Er zwang sich dazu, sich wieder hinzulegen, während er einen Arm über die Augen legte und wünschte, dass er den Anblick vergessen könnte. Wünschte, er könnte vergessen, was er getan hatte.
Wünschte wie eine Million Mal zuvor, dass er doch bloß kein solcher Mistkerl wäre.
Olivia war wie immer gleich ganz da, als sie erwachte, obwohl sich ihre Lider geschwollen und schwer anfühlten. Durch eine Lücke im Vorhang strömte Tageslicht herein – graues Licht ohne jeden Sonnenschein. Regen tröpfelte ruhig aufs Dach. Wenn sie am helllichten Tag angreifen mussten, war dafür ein regnerischer Tag am besten geeignet. Sogar die Zauberer würden sich drinnen aufhalten, während sie ihre Schandtaten ausheckten.
Das Tröpfeln des Regens wurde von Jags gleichmäßigen Atemzügen übertönt, und sie erinnerte sich, vor einigen Stunden von den verzweifelten Rufen seines Albtraums geweckt worden zu sein. Immer wieder hatte er voller Qual den Namen Cordelia gesagt.
Wer diese Cordelia auch immer sein mochte, sie war doch bestimmt der Grund für Jags Schmerz; da war Olivia sich sicher. Sie erinnerte sich daran, wie er sich mühsam aufgesetzt hatte, während Schultern und Rücken unter der Last des Albtraums gebeugt waren. Hätte sie ihn besser gekannt, wären sie sich näher gewesen, hätte sie versucht, ihm Trost zu spenden, hätte ihm zumindest eine warme Hand auf die Schulter gelegt. Aber ihr Instinkt sagte ihr, dass es dem Krieger nicht gefallen würde, wenn er wüsste, dass sie ihn in solch einem verletzlichen Moment gesehen hatte.
Sie reckte sich und gähnte, während sie ihre Glieder streckte, die sich endlich wieder stark und frei von Dämonengift anfühlten, und ihre Gedanken sich auf das richteten, was sie erwartete, und den bevorstehenden Kampf mit den Zauberern. Sie hatte keine Skrupel, Zauberer zu töten, denn sie würde nie vergessen und vergeben, dass es Zauberer gewesen waren, die die Enklave ihrer Kindheit bis auf die Grundfesten niedergebrannt hatten, sodass sie in jener schicksalhaften, schrecklichen Nacht in die Berge hatten fliehen müssen.
Und vor allem jetzt, wo die meisten Zauberer ihre Seelen verloren hatten und sich mit Satanan verbündeten.
Doch die Vorstellung, in den Kampf zu ziehen, erfüllte sie gleichermaßen mit freudiger Erregung und Angst.
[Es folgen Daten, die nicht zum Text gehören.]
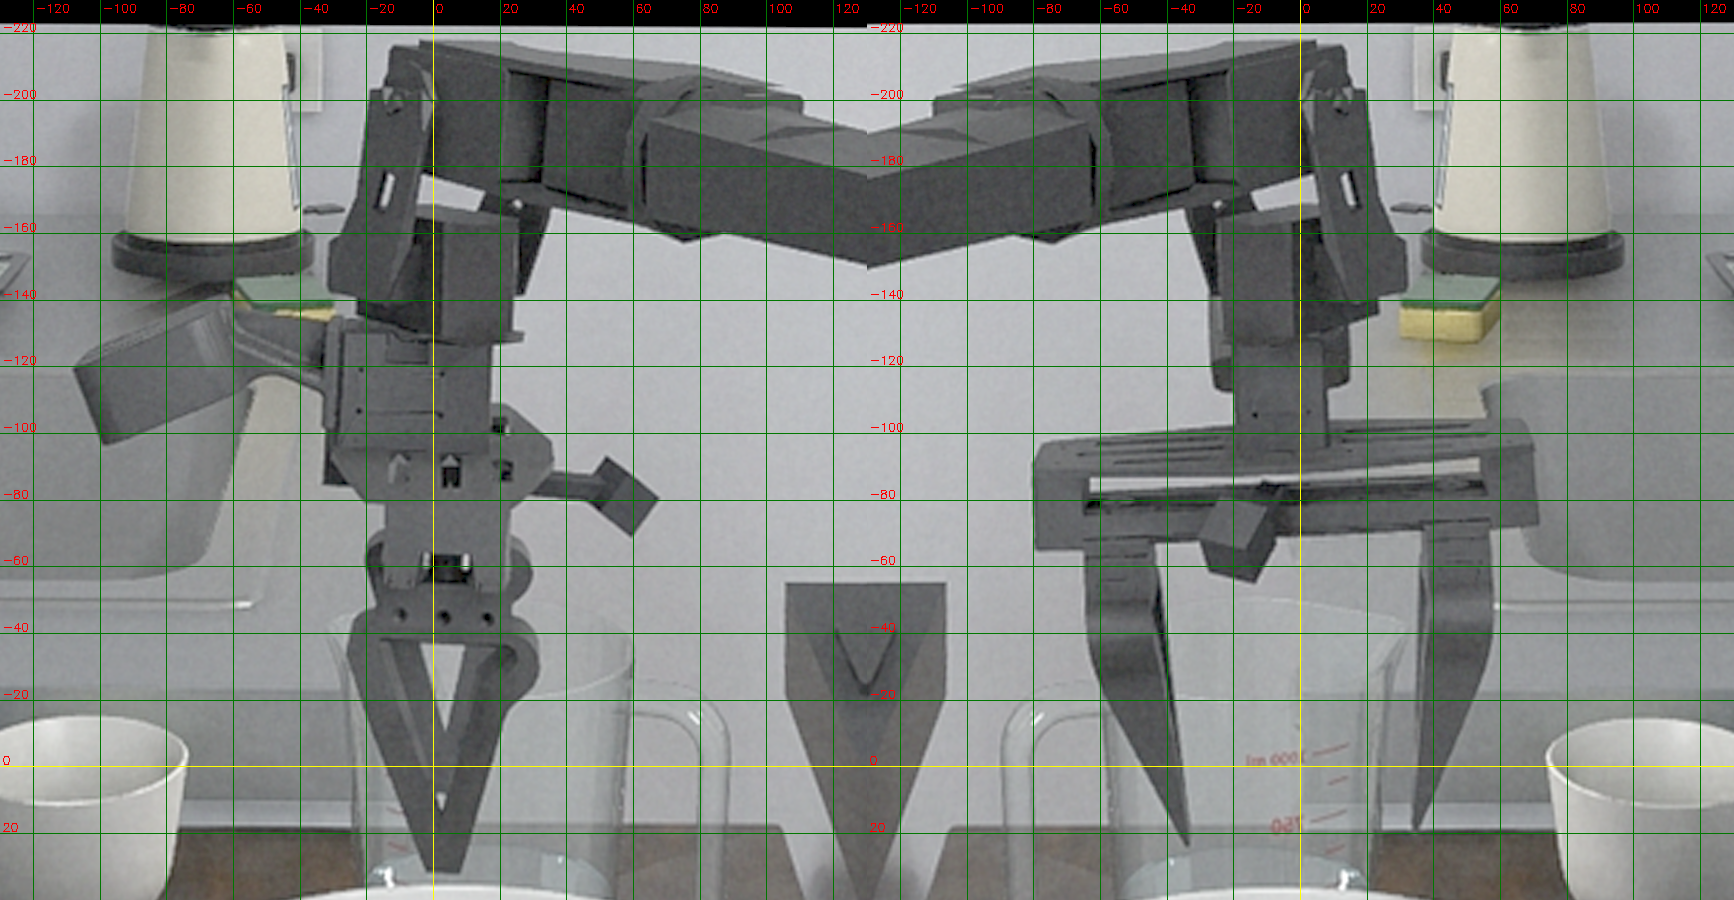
Denn im Gegensatz zu ihren Männern stellten Kämpfe ein Problem für sie dar, weil ihre ungewöhnliche Kraft und Schnelligkeit nicht von einem tierischen Geist herrührten, der immer noch wie ein Schatten in den meisten Therianern lebte, sondern von den Dradern. Sie saugte ihren Gegnern die Energie aus und schwächte sie damit so weit, dass sie sie überwältigen konnte.
Bei einer Schlacht auf beengtem Raum hatte sie zwei Möglichkeiten. Die eine bestand darin, ihren Gegner zu packen und festzuhalten, während sie ihm das Leben aussaugte. Leider konnte sie nur auf diese Weise ihre Nahrungsaufnahme steuern, und einen Gegner im Kampfgetümmel nicht mehr loszulassen, erwies sich häufig als schwierig, wenn nicht gar unmöglich.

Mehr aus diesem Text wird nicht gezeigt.